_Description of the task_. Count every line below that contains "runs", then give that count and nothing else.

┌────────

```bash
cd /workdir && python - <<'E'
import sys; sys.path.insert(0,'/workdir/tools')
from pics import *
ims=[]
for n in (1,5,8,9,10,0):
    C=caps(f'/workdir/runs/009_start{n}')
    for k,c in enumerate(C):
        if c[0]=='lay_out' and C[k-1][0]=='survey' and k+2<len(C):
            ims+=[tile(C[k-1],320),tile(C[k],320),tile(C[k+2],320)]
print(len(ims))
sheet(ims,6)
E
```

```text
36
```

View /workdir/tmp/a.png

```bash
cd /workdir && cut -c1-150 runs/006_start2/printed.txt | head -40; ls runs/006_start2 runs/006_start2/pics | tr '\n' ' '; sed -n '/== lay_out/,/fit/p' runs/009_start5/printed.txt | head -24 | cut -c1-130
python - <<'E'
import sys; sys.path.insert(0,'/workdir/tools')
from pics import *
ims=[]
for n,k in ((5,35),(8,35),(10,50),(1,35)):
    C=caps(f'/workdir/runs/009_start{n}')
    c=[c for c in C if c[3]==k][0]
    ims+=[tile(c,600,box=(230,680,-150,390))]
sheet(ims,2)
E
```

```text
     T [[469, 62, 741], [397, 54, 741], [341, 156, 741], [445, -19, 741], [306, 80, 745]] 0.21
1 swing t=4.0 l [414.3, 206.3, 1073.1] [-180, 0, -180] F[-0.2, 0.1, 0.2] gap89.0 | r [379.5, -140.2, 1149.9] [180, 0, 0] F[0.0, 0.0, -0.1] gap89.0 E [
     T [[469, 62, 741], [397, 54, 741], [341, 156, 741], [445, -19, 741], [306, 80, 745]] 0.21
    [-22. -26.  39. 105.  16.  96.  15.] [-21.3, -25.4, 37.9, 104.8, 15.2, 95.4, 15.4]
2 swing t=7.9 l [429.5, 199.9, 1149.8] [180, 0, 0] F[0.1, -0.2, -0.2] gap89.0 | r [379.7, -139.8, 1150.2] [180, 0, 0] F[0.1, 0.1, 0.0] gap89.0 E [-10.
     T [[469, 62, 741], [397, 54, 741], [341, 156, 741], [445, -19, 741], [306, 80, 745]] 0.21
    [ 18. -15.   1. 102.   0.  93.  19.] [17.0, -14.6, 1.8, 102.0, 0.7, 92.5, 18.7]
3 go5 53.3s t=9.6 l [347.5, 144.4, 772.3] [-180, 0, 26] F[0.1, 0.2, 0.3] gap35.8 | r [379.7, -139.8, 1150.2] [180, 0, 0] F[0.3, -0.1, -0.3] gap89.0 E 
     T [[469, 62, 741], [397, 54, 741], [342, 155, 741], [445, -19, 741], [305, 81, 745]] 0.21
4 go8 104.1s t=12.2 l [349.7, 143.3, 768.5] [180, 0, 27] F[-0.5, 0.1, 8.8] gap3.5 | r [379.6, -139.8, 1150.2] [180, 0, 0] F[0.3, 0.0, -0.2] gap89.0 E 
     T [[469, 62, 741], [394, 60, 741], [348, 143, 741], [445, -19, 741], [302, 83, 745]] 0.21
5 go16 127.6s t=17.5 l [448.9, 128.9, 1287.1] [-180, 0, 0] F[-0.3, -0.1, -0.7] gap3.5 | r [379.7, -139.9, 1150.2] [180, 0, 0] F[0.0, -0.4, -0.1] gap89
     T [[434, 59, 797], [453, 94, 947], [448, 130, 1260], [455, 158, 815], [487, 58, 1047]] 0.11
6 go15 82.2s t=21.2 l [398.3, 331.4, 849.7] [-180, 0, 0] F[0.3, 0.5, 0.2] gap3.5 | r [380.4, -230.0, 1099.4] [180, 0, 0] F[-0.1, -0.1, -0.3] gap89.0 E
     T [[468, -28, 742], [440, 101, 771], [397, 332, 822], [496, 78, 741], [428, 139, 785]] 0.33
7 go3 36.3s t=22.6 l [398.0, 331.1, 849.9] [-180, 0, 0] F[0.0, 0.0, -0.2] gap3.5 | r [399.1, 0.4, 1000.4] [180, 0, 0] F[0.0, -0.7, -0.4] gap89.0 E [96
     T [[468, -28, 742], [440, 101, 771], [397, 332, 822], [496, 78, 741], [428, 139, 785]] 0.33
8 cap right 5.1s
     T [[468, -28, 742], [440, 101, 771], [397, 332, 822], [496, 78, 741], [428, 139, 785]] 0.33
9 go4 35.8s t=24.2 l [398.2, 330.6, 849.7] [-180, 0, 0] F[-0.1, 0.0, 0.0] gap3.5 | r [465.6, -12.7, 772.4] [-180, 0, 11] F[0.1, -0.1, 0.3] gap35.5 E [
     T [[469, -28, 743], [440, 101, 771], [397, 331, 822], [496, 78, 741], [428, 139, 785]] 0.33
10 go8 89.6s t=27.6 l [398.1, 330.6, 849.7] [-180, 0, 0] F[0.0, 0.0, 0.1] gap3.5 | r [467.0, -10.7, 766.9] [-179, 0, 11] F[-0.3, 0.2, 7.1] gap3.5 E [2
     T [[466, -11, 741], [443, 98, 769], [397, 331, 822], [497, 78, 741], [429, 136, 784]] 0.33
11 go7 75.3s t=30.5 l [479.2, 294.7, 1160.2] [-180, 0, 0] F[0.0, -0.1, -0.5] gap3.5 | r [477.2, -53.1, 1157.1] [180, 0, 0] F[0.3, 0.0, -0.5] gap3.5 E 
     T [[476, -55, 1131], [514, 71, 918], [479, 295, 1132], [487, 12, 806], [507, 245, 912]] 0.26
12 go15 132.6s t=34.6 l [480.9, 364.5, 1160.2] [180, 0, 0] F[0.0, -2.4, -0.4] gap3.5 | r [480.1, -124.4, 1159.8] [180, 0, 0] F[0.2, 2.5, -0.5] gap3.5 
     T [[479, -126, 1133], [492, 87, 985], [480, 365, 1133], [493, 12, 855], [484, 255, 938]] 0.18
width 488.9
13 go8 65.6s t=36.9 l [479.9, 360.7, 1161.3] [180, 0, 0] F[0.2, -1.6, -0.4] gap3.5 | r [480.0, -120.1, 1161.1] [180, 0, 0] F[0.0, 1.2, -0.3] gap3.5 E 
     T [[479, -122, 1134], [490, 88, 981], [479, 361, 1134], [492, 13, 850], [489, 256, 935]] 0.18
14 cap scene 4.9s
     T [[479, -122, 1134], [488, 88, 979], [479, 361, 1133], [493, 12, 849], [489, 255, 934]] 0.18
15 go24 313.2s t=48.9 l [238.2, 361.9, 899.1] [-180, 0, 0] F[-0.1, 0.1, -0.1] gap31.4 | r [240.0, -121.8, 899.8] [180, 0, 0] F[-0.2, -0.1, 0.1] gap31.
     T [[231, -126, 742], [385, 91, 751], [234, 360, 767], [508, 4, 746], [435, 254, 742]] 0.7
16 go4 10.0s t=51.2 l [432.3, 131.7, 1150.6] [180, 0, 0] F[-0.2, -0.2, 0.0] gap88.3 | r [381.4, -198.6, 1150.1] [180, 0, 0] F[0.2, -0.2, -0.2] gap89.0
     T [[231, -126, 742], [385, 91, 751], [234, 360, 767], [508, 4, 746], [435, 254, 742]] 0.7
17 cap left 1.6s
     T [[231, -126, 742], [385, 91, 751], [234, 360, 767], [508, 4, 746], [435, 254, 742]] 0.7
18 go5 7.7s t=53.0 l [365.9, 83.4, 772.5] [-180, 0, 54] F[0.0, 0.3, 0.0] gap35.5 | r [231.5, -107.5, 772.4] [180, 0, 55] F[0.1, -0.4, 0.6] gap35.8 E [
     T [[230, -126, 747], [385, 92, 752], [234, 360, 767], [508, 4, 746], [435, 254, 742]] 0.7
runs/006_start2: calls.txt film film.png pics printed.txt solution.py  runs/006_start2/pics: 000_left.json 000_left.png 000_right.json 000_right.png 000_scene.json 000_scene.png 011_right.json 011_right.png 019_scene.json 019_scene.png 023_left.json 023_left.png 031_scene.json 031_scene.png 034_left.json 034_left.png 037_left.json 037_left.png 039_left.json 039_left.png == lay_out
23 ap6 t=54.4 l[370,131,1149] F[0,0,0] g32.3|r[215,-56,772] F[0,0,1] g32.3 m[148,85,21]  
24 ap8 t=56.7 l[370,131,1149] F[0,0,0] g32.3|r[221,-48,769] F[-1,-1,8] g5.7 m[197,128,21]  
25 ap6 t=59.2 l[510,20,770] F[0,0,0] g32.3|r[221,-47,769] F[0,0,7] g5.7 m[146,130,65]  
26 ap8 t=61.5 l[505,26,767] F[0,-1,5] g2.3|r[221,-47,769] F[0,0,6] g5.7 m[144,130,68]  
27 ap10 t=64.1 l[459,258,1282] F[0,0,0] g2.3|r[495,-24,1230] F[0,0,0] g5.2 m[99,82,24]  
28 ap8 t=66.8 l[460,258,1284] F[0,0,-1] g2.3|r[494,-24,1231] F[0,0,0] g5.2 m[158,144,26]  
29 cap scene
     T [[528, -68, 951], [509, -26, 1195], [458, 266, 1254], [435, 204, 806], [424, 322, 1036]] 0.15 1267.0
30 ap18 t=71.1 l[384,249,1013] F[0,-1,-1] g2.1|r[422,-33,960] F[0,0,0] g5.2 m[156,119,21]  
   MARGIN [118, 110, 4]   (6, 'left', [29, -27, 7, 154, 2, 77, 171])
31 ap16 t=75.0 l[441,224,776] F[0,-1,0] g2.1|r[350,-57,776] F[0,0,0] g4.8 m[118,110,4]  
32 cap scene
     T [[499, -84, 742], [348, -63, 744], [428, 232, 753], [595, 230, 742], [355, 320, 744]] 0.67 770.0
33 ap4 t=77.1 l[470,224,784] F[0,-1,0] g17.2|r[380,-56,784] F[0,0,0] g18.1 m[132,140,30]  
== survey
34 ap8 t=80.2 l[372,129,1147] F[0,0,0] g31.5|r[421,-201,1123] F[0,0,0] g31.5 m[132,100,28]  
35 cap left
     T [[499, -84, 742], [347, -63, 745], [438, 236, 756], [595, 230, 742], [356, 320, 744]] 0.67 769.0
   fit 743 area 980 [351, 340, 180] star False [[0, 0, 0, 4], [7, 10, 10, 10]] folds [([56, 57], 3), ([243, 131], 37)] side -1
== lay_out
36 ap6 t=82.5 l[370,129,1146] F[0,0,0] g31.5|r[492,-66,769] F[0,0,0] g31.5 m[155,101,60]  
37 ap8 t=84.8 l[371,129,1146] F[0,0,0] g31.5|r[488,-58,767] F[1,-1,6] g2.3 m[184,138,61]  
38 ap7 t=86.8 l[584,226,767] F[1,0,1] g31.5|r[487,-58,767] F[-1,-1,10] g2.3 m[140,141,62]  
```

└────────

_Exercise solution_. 4